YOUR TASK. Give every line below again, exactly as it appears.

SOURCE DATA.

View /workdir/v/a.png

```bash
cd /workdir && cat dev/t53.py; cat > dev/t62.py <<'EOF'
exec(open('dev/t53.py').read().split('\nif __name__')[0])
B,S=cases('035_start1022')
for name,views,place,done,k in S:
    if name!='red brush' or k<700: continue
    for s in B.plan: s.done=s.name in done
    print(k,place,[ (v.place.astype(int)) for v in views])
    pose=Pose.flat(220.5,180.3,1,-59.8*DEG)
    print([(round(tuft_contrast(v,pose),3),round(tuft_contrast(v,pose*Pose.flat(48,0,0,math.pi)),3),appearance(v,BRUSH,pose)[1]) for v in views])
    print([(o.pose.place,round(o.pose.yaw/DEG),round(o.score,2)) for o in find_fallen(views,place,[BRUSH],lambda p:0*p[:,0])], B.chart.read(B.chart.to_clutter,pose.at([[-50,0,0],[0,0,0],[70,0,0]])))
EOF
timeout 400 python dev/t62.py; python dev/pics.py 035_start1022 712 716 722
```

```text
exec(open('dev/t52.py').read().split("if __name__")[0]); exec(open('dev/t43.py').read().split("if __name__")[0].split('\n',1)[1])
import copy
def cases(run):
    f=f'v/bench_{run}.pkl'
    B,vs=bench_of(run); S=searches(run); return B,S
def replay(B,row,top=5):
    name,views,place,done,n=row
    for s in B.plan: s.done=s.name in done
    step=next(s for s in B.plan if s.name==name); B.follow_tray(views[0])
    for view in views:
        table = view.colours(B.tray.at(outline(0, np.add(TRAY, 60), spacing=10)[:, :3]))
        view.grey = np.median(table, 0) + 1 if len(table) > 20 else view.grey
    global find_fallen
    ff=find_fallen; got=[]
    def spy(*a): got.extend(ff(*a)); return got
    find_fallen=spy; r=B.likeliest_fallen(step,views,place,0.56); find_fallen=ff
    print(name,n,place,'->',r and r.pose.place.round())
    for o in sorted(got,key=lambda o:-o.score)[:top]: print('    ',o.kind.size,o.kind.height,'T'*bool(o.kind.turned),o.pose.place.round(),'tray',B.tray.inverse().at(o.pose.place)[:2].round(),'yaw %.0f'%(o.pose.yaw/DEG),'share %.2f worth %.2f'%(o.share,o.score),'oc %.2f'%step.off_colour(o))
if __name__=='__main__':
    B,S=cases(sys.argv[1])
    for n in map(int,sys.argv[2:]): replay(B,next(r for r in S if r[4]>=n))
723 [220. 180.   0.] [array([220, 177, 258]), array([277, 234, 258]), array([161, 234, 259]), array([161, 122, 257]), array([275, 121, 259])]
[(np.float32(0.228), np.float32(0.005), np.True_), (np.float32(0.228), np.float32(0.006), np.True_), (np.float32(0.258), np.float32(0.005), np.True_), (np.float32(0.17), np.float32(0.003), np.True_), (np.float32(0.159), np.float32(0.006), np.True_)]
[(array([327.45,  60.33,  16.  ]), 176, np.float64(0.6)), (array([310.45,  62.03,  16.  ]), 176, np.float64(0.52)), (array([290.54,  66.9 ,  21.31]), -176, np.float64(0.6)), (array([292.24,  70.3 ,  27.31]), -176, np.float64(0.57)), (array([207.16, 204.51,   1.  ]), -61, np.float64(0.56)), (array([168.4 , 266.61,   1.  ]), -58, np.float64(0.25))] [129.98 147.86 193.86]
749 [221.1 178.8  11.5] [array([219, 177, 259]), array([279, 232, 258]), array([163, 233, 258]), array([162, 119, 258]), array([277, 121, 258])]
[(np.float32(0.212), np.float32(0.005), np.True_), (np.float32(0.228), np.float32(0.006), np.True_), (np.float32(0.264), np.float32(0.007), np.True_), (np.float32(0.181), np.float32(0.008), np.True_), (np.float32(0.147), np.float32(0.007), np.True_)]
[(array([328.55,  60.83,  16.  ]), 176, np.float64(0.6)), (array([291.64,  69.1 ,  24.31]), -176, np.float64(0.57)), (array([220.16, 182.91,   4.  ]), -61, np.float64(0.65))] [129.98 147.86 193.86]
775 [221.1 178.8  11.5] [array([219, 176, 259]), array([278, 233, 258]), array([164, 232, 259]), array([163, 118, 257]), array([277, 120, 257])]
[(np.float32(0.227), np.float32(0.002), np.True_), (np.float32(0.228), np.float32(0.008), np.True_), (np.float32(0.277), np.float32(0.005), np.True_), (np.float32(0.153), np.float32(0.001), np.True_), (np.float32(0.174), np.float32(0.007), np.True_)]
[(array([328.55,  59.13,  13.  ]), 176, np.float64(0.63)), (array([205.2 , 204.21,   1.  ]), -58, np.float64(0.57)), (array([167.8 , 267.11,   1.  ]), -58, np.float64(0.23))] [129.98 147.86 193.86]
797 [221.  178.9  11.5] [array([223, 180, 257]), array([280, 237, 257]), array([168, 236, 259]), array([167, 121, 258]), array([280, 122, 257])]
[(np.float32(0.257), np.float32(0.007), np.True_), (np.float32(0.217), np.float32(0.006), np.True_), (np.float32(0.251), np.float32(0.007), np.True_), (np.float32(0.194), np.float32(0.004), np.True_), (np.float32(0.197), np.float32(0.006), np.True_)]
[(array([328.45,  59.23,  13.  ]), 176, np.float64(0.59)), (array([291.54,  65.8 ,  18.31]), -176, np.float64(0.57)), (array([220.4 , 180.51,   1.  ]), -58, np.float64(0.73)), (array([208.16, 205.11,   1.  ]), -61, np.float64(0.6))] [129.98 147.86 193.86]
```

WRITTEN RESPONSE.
View /workdir/v/a.png

```bash
cd /workdir && cat dev/t53.py; cat > dev/t62.py <<'EOF'
exec(open('dev/t53.py').read().split('\nif __name__')[0])
B,S=cases('035_start1022')
for name,views,place,done,k in S:
    if name!='red brush' or k<700: continue
    for s in B.plan: s.done=s.name in done
    print(k,place,[ (v.place.astype(int)) for v in views])
    pose=Pose.flat(220.5,180.3,1,-59.8*DEG)
    print([(round(tuft_contrast(v,pose),3),round(tuft_contrast(v,pose*Pose.flat(48,0,0,math.pi)),3),appearance(v,BRUSH,pose)[1]) for v in views])
    print([(o.pose.place,round(o.pose.yaw/DEG),round(o.score,2)) for o in find_fallen(views,place,[BRUSH],lambda p:0*p[:,0])], B.chart.read(B.chart.to_clutter,pose.at([[-50,0,0],[0,0,0],[70,0,0]])))
EOF
timeout 400 python dev/t62.py; python dev/pics.py 035_start1022 712 716 722
```

```text
exec(open('dev/t52.py').read().split("if __name__")[0]); exec(open('dev/t43.py').read().split("if __name__")[0].split('\n',1)[1])
import copy
def cases(run):
    f=f'v/bench_{run}.pkl'
    B,vs=bench_of(run); S=searches(run); return B,S
def replay(B,row,top=5):
    name,views,place,done,n=row
    for s in B.plan: s.done=s.name in done
    step=next(s for s in B.plan if s.name==name); B.follow_tray(views[0])
    for view in views:
        table = view.colours(B.tray.at(outline(0, np.add(TRAY, 60), spacing=10)[:, :3]))
        view.grey = np.median(table, 0) + 1 if len(table) > 20 else view.grey
    global find_fallen
    ff=find_fallen; got=[]
    def spy(*a): got.extend(ff(*a)); return got
    find_fallen=spy; r=B.likeliest_fallen(step,views,place,0.56); find_fallen=ff
    print(name,n,place,'->',r and r.pose.place.round())
    for o in sorted(got,key=lambda o:-o.score)[:top]: print('    ',o.kind.size,o.kind.height,'T'*bool(o.kind.turned),o.pose.place.round(),'tray',B.tray.inverse().at(o.pose.place)[:2].round(),'yaw %.0f'%(o.pose.yaw/DEG),'share %.2f worth %.2f'%(o.share,o.score),'oc %.2f'%step.off_colour(o))
if __name__=='__main__':
    B,S=cases(sys.argv[1])
    for n in map(int,sys.argv[2:]): replay(B,next(r for r in S if r[4]>=n))
723 [220. 180.   0.] [array([220, 177, 258]), array([277, 234, 258]), array([161, 234, 259]), array([161, 122, 257]), array([275, 121, 259])]
[(np.float32(0.228), np.float32(0.005), np.True_), (np.float32(0.228), np.float32(0.006), np.True_), (np.float32(0.258), np.float32(0.005), np.True_), (np.float32(0.17), np.float32(0.003), np.True_), (np.float32(0.159), np.float32(0.006), np.True_)]
[(array([327.45,  60.33,  16.  ]), 176, np.float64(0.6)), (array([310.45,  62.03,  16.  ]), 176, np.float64(0.52)), (array([290.54,  66.9 ,  21.31]), -176, np.float64(0.6)), (array([292.24,  70.3 ,  27.31]), -176, np.float64(0.57)), (array([207.16, 204.51,   1.  ]), -61, np.float64(0.56)), (array([168.4 , 266.61,   1.  ]), -58, np.float64(0.25))] [129.98 147.86 193.86]
749 [221.1 178.8  11.5] [array([219, 177, 259]), array([279, 232, 258]), array([163, 233, 258]), array([162, 119, 258]), array([277, 121, 258])]
[(np.float32(0.212), np.float32(0.005), np.True_), (np.float32(0.228), np.float32(0.006), np.True_), (np.float32(0.264), np.float32(0.007), np.True_), (np.float32(0.181), np.float32(0.008), np.True_), (np.float32(0.147), np.float32(0.007), np.True_)]
[(array([328.55,  60.83,  16.  ]), 176, np.float64(0.6)), (array([291.64,  69.1 ,  24.31]), -176, np.float64(0.57)), (array([220.16, 182.91,   4.  ]), -61, np.float64(0.65))] [129.98 147.86 193.86]
775 [221.1 178.8  11.5] [array([219, 176, 259]), array([278, 233, 258]), array([164, 232, 259]), array([163, 118, 257]), array([277, 120, 257])]
[(np.float32(0.227), np.float32(0.002), np.True_), (np.float32(0.228), np.float32(0.008), np.True_), (np.float32(0.277), np.float32(0.005), np.True_), (np.float32(0.153), np.float32(0.001), np.True_), (np.float32(0.174), np.float32(0.007), np.True_)]
[(array([328.55,  59.13,  13.  ]), 176, np.float64(0.63)), (array([205.2 , 204.21,   1.  ]), -58, np.float64(0.57)), (array([167.8 , 267.11,   1.  ]), -58, np.float64(0.23))] [129.98 147.86 193.86]
797 [221.  178.9  11.5] [array([223, 180, 257]), array([280, 237, 257]), array([168, 236, 259]), array([167, 121, 258]), array([280, 122, 257])]
[(np.float32(0.257), np.float32(0.007), np.True_), (np.float32(0.217), np.float32(0.006), np.True_), (np.float32(0.251), np.float32(0.007), np.True_), (np.float32(0.194), np.float32(0.004), np.True_), (np.float32(0.197), np.float32(0.006), np.True_)]
[(array([328.45,  59.23,  13.  ]), 176, np.float64(0.59)), (array([291.54,  65.8 ,  18.31]), -176, np.float64(0.57)), (array([220.4 , 180.51,   1.  ]), -58, np.float64(0.73)), (array([208.16, 205.11,   1.  ]), -61, np.float64(0.6))] [129.98 147.86 193.86]
```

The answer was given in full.